Living magnetorheological composites: from the synthesis to the in vitro characterization

Abstract

Abstract A new type of magnetorheological (MR) material is reported that brings together conventional MR composites (MRCs) and biomaterials. Living MRCs based on carbonyl iron microparticles (CIPs) as magnetoactive filler, sodium alginate as elastomer and cells as biological components were prepared and characterized. The effect of CIPs concentration in isotropic alginate composites was examined by using thermogravimetric analysis, infrared spectroscopy, swelling and degradation tests in culture medium (Dulbecco’s Modified Eagle’s Medium, DMEM). To self-assemble the CIPs within the polymer matrix, the cross-linking process took place under an external magnetic field (24 mT).

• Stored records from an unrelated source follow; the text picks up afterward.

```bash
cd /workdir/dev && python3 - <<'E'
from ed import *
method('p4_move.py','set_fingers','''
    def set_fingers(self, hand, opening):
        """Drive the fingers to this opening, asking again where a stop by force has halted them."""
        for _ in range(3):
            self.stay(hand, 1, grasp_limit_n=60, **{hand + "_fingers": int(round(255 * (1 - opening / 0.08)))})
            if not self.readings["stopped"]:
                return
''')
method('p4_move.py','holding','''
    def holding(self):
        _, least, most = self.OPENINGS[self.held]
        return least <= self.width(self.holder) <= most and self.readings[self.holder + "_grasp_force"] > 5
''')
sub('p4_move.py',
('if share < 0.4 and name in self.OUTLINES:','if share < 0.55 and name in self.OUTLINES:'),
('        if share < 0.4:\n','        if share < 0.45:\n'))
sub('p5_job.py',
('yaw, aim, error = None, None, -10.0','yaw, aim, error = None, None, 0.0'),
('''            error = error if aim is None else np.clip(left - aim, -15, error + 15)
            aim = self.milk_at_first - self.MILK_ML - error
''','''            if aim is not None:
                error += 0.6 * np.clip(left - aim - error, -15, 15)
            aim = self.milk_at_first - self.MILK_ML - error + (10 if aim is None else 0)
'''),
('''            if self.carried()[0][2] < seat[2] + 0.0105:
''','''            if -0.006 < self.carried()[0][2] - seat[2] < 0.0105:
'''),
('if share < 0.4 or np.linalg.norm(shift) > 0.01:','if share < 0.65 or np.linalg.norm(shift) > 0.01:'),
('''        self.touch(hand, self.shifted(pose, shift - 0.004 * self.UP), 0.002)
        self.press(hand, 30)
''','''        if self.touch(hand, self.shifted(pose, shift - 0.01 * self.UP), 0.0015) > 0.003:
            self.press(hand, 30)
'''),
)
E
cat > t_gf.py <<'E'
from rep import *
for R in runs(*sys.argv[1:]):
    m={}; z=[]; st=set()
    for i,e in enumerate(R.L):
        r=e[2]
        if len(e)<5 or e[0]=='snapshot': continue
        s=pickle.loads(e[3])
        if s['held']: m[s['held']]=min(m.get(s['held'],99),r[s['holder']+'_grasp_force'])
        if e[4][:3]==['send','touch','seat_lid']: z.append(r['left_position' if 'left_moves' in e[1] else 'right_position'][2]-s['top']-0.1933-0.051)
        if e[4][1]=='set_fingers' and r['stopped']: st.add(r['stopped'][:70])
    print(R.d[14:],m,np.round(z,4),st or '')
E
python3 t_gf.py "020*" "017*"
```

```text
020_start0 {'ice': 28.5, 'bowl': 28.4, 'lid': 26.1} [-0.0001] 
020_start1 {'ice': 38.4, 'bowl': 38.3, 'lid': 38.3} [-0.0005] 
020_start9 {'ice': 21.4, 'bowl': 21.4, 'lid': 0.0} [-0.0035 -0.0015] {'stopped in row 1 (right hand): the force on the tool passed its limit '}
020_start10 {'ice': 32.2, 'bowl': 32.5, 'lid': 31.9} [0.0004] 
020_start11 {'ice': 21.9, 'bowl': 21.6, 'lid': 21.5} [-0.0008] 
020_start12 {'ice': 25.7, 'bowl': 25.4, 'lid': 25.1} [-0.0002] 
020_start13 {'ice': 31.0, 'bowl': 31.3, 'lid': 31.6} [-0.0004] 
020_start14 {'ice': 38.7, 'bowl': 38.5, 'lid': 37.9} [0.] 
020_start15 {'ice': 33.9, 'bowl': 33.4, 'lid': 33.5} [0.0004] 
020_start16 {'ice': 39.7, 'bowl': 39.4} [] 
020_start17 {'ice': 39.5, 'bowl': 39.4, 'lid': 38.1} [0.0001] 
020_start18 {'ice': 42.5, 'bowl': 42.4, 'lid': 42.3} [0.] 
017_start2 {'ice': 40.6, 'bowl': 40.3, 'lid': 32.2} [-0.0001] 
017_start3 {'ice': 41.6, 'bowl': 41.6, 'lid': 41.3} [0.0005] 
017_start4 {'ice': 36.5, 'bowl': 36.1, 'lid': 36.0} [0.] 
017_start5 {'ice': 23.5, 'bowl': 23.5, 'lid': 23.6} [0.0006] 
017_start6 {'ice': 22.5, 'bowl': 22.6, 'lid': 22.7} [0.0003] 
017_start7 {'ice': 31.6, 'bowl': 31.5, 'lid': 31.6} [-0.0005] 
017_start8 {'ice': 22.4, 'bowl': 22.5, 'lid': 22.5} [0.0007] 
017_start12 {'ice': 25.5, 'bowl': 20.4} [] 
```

The cytotoxicity experiments were performed with human mesenchymal stem cells and human fibroblasts loaded inside of the hydrogel. It was demonstrated that the living MRCs supported cell survival and proliferation. The rheological response of the MRCs was evaluated in dynamic oscillatory tests in the absence and presence of magnetic fields. The viscoelastic response of the living MRCs improved when a magnetic field was applied. This work demonstrates the possibility to use CIPs in the fabrication of living composites with MR response. Results could be of interest in smart biomedical applications.